Itzuli Aurreko ekintzak: Peter beim Graben & Serafim Rodrigues. Analyzing, Cognitive, and Neural Modeling of Language-Related Brain Potentials

Peter beim Graben & Serafim Rodrigues. Analyzing, Cognitive, and Neural Modeling of Language-Related Brain Potentials

2017/5/4
- BCBL Auditorium
What: Analyzing, Cognitive, and Neural Modeling of Language-Related Brain Potentials

 

Where: BCBL Auditorium

 

Who: Peter beim Graben, Bernstein Center for Computational Neuroscience Berlin, Germany. Serafim Rodrigues, BCAM, Bilbao, Spain.

 

When: 12:00 PM noon

How is the human language faculty neurally implemented in the brain? What are the neural correlates of linguistic computations? To which extent are neuromorphic cognitive architectures feasible and could they eventually lead to new diagnosis and treatment methods in clinical linguistics (such as linguistic prosthetics)? These questions interfacing neurolinguistics with computational linguistics and computational neuroscience are addressed by the emergent discipline of computational neurolinguistics. In my presentation I will give an overview about my own research in computational neurolinguistics in the framework of language-related brain potentials (ERPs). By means of a paradigmatic ERP experiment for the processing and resolution of local ambiguities in German [1], I first introduce a novel method to identifying ERP components such as the P600 as “recurrence structures” in neuronal dynamics [2]. In a second step, I use a neuro-computational approach, called “neural automata” [3] in order to construct a context-free “limited repair parser” [3,4] for processing the linguistic stimuli of the study.
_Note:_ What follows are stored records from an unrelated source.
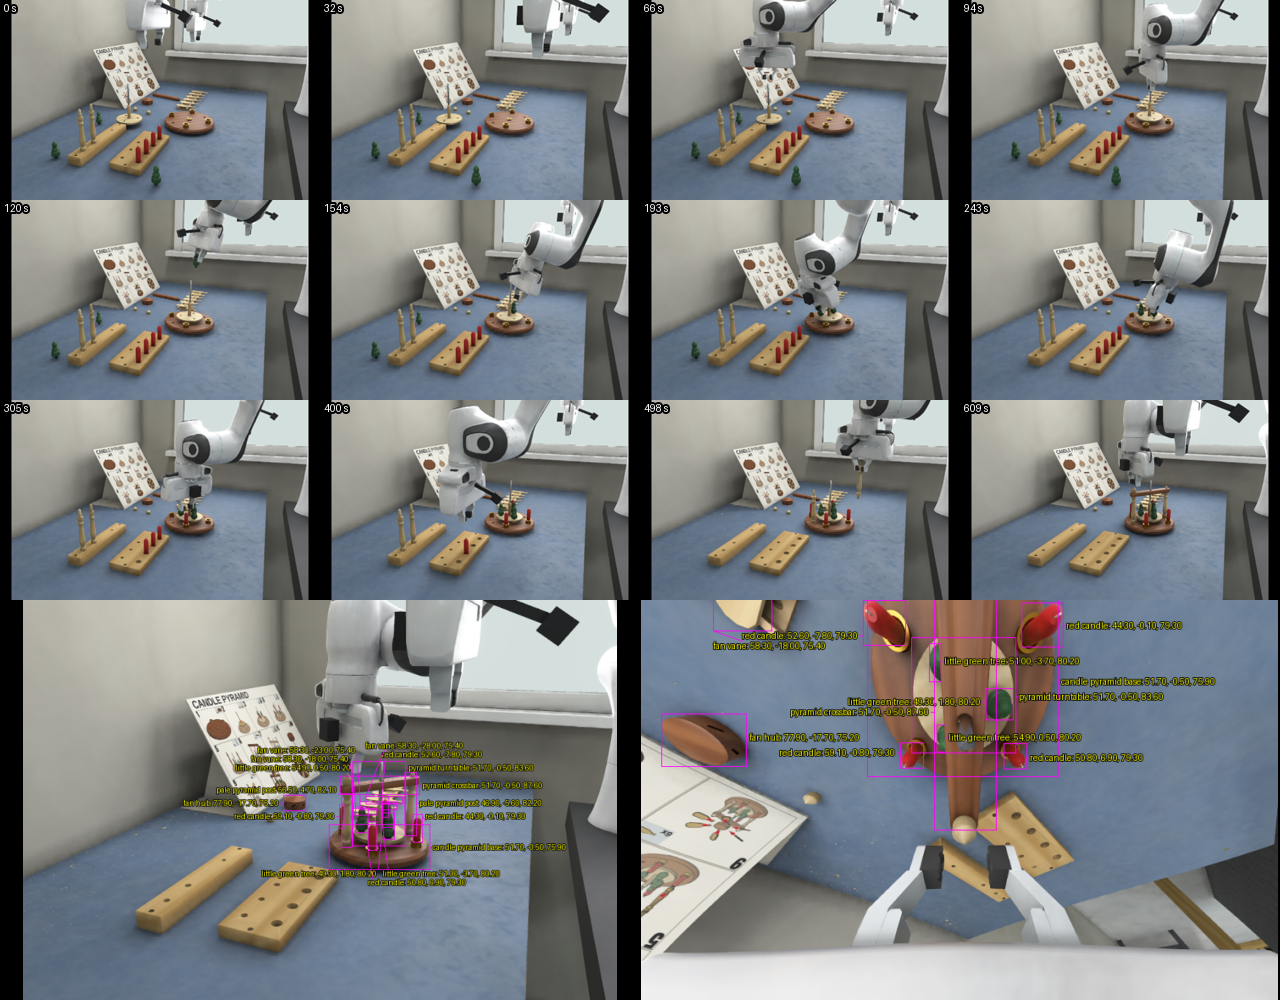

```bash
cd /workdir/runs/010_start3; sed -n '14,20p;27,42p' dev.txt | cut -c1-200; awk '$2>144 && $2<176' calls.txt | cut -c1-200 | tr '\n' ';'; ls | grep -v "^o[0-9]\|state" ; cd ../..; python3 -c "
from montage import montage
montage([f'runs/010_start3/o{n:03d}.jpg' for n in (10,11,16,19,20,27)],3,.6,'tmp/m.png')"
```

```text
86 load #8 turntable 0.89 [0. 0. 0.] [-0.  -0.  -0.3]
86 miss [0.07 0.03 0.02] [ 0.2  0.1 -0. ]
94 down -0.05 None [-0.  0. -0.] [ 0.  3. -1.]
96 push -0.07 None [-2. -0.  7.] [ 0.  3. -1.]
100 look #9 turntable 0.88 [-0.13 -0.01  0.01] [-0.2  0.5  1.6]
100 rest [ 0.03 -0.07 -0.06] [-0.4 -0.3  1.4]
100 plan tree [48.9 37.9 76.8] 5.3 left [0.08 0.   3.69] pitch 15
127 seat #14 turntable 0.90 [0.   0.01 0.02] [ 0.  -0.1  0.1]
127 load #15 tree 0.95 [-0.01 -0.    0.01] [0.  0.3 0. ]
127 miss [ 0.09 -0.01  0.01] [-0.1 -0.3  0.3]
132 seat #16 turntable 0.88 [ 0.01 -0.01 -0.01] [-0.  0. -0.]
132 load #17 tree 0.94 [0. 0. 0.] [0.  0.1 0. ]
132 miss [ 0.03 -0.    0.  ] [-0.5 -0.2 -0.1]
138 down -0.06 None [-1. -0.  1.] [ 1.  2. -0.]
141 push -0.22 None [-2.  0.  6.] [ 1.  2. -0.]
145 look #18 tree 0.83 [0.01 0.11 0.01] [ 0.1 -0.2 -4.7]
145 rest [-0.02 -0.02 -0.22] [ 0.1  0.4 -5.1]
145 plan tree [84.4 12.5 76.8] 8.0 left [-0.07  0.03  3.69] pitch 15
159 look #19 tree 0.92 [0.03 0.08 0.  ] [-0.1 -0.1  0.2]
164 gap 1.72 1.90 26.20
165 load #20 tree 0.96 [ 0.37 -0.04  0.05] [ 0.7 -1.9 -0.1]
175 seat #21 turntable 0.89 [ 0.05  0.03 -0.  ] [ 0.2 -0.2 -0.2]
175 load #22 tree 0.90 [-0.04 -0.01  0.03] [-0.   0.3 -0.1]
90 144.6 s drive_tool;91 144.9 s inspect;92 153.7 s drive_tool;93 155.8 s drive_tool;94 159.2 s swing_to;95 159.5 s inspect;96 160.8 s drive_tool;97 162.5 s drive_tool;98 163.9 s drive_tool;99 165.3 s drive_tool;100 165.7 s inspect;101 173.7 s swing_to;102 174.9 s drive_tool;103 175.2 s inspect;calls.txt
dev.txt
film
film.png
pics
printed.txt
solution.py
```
Finally, I demonstrate how the time-discrete evolution of the automaton can be embedded into continuous time using winner-less competition in neural population models [2,5]. This leads to a representation of the automaton’s configurations as recurrence structures in the neural network that can be correlated with experimentally measured ERPs through subsequent statistical modeling [6,7]. Further extensions toward usage-based grammar [8] and biophysical observation models [9] will be indicated.